Support: We use an online instructional system that has lately caused struggle with Google Chrome. It’s especially a frustration for teachers whose students use older Mac laptops that were reimaged to run like Chromebooks. The system is aware of how the browser issues play out and are trying to support school districts who use it. It’s the kind of thing where you have the first thing to try; if that doesn’t work I have a second, or even third thing to try; and if those don’t work, then I reach out for help. I actually taught a third grader how to do the first thing, and he showed his homeroom teacher. So now I’m thinking I could find a couple of students in every class and train them up in some troubleshooting steps, to help out their teachers and classmates.

Things I Did Well:
 I actually had another genuine sick day (slight fever), and the Google Classroom lessons apparently went slightly askew. But, the students are now familiar enough with it that they were able to tell the sub, “If the lesson doesn’t work, this is the backup plan.” (It’s in a Google Doc in the “About” section of Google Classroom.) And the sub trusted enough to go along with it. So I will have to make up a couple lessons for next week, but I’m really proud of my students!

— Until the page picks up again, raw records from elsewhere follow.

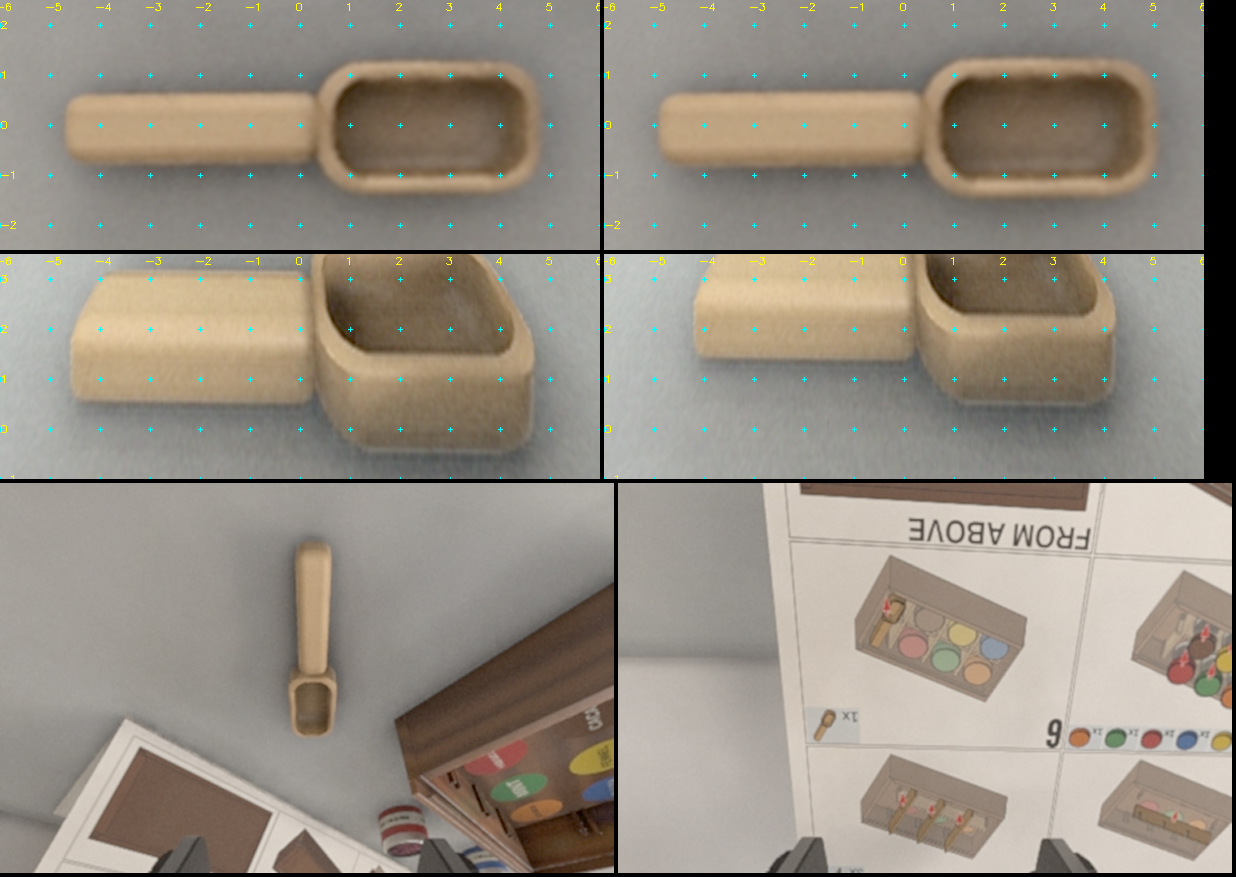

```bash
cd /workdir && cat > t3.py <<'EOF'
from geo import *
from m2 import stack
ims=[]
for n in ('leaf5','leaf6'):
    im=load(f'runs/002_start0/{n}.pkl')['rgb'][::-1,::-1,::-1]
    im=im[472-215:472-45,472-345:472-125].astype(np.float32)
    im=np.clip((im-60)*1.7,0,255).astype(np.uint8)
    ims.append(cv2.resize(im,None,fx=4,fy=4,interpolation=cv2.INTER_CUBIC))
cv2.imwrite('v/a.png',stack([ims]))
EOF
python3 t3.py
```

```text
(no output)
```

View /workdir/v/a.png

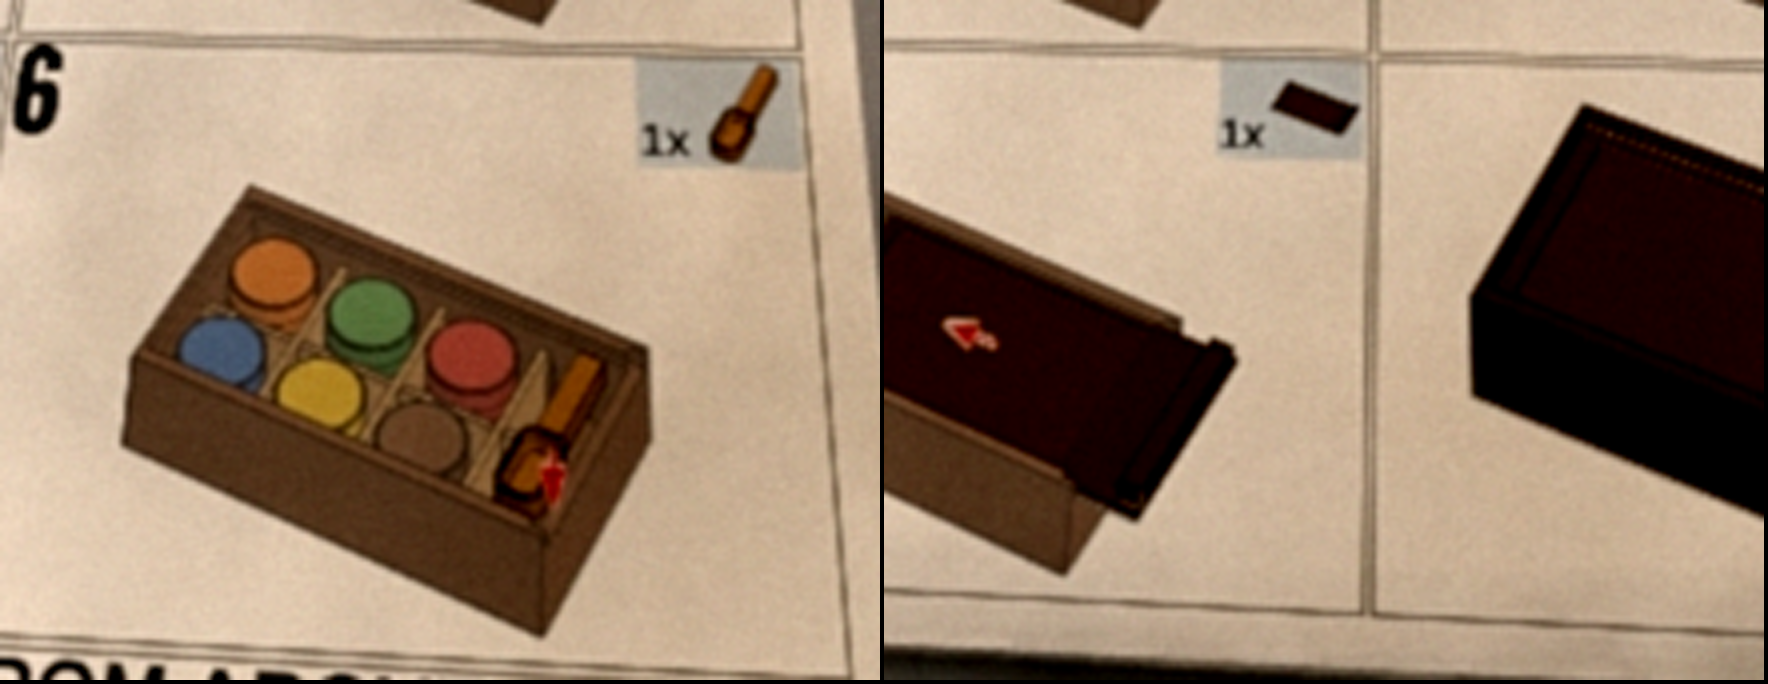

Things I Will Do Better: In reference to the above paragraph, I need to triple check my Google Classroom lessons are posted, er, correctly when I’m sick. Foggy head led to unclear directions. This is why we hate making sub plans!

master-sword-2002961_1280Cold Prickly: My spouse is going out of town this weekend to see our niece and nephew in a play. I couldn’t go because I made a commitment on my side of the family. I’m sad I’ll be missing this.

Warm Fuzzy: A video game I’ve been looking forward to just game out on a new system. So, even though I’m on my own for most of the weekend, at least I get to spend that time with a guy named Link in a land called Hyrule.